The composer needn't have worried. This quartet stirs emotions as deep as any by Brahms or Dvořák. Verdi dramatically states the first theme, suppressing its urgency until the cello's scampering figure releases the tension. Like the interlude between two stormy acts, the Andantino is melancholic, marked to be played con eleganza. Listen to the Prestissimo and you'll have no doubts that an opera composer had to have written it. In its middle section, the cello plays lyrically, like the tenor singing the serenade "Deserto sulla terra" from Il Trovatore, with a pizzicato accompaniment instead of mandolin!

Benjamin Britten's final string quartet was once of his last works and, like Shostakovich's Fifteenth string quartet, contains obvious strains of impending death. There are many quiet corridors winding through this piece: three of the five movements are marked "with moderate movement," "very calm," and "slow." The "very calm" movement three, with its high register first violin leading the way, is most disquieting. Although played adagio, it is as dramatic as the "Burlesque" fourth movement, with its raucous self-parody and danse macabre aura. Ashenbach's "I love you" motif from Britten's opera Death in Venice appears repeatedly in the final slow movement, sometimes distorted, and sometimes barbed with regret.

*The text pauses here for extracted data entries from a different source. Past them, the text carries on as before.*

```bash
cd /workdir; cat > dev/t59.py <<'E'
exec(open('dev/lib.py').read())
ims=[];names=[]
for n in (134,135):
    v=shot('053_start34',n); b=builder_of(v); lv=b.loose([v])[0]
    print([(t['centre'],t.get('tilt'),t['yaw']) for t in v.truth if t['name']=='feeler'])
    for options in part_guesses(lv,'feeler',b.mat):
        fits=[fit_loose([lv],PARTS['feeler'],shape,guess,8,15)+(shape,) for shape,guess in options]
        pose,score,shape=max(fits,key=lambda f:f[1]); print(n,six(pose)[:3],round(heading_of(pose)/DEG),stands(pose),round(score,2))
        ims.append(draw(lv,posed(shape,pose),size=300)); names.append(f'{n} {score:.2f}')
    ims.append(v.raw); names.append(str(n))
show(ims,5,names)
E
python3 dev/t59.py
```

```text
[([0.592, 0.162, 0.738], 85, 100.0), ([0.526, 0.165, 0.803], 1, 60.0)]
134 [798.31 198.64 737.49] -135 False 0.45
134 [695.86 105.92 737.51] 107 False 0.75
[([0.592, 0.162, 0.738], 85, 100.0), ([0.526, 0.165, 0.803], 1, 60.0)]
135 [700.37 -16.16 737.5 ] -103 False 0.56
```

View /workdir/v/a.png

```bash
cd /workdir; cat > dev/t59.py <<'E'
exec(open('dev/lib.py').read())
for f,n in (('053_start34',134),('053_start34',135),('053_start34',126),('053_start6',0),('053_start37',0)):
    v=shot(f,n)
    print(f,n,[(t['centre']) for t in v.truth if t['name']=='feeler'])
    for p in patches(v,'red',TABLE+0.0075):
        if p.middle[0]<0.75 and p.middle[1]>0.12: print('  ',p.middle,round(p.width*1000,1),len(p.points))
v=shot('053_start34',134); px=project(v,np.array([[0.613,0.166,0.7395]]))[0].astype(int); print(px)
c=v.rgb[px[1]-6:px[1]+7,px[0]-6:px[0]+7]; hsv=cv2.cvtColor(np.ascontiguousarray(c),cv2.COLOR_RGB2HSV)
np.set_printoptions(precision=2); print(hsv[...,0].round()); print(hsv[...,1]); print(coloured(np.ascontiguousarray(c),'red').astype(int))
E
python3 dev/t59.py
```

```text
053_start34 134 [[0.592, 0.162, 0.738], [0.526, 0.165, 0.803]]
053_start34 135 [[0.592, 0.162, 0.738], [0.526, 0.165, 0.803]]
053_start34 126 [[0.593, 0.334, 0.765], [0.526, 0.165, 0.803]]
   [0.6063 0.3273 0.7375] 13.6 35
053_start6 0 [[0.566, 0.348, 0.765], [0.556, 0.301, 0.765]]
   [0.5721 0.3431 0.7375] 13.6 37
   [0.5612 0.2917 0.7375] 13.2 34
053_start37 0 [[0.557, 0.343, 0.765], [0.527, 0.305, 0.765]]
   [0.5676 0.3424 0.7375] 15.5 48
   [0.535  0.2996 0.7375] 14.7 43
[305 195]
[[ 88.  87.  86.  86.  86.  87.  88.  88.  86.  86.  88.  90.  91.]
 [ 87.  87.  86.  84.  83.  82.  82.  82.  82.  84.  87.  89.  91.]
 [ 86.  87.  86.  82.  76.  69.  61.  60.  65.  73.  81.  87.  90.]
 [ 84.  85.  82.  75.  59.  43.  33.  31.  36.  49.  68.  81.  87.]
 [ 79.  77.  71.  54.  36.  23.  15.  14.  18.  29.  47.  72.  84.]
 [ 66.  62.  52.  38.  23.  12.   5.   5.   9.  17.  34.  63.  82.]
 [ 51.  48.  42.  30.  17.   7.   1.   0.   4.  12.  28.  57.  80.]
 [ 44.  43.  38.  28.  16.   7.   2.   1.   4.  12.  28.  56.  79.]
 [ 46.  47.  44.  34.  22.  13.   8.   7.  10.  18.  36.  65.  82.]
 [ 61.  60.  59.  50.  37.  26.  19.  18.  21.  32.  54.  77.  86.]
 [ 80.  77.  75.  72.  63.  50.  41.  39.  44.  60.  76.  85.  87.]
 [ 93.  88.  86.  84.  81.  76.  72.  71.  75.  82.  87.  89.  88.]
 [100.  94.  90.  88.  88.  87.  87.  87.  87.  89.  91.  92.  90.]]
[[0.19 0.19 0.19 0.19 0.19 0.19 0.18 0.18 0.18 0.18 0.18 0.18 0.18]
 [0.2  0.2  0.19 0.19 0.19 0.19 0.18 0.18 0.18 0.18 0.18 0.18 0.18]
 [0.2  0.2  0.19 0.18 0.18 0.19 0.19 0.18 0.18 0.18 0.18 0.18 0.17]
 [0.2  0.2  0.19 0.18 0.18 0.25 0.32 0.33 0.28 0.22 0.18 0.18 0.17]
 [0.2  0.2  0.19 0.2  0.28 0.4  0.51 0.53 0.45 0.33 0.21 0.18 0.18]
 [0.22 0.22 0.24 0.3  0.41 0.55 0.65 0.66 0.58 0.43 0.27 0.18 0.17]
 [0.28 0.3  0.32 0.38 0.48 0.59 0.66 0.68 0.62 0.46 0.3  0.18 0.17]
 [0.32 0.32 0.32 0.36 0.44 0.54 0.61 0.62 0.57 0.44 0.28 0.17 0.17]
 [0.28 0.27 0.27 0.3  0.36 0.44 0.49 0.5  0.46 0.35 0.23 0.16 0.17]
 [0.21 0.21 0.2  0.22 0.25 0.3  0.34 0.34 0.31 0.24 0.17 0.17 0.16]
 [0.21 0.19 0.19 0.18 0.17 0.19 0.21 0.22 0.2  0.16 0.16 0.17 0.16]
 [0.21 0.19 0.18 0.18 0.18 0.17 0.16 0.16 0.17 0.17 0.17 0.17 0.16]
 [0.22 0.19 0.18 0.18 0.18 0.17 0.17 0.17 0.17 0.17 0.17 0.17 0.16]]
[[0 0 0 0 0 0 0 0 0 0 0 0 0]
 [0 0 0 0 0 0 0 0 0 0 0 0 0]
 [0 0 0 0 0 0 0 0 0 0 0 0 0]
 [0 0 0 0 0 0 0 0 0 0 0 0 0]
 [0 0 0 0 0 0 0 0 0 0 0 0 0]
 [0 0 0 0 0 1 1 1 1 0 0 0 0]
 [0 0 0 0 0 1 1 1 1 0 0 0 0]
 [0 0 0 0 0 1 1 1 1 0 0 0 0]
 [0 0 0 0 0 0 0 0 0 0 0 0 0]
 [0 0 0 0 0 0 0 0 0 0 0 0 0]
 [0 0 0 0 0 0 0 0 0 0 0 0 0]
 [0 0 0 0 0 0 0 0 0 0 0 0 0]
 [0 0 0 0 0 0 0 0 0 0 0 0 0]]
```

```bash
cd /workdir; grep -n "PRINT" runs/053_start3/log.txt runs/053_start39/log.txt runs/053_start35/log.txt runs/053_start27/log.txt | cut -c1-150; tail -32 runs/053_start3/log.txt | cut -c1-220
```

The Verdi Quartet performs both works superbly, presenting an eminently likeable rendition of the Verdi' however, they particularly shine most brightly through the misty themes of Britten's swan song. So what do these works have in common? They're both quartets from opera composers. The final work is a curious inclusion: Thomas Rabenschlag's eight-minute Paraphrase on Themes from the opera Aïda." As a transcription, it is adequate, but barely touches Beethoven's transcriptions from Mozart's Magic Flute or Liszt's various transcriptions. Hänssler might have capped off this CD with the more delectable I Crisantemi ("Chrysanthemums"), Puccini's only work for string quartet.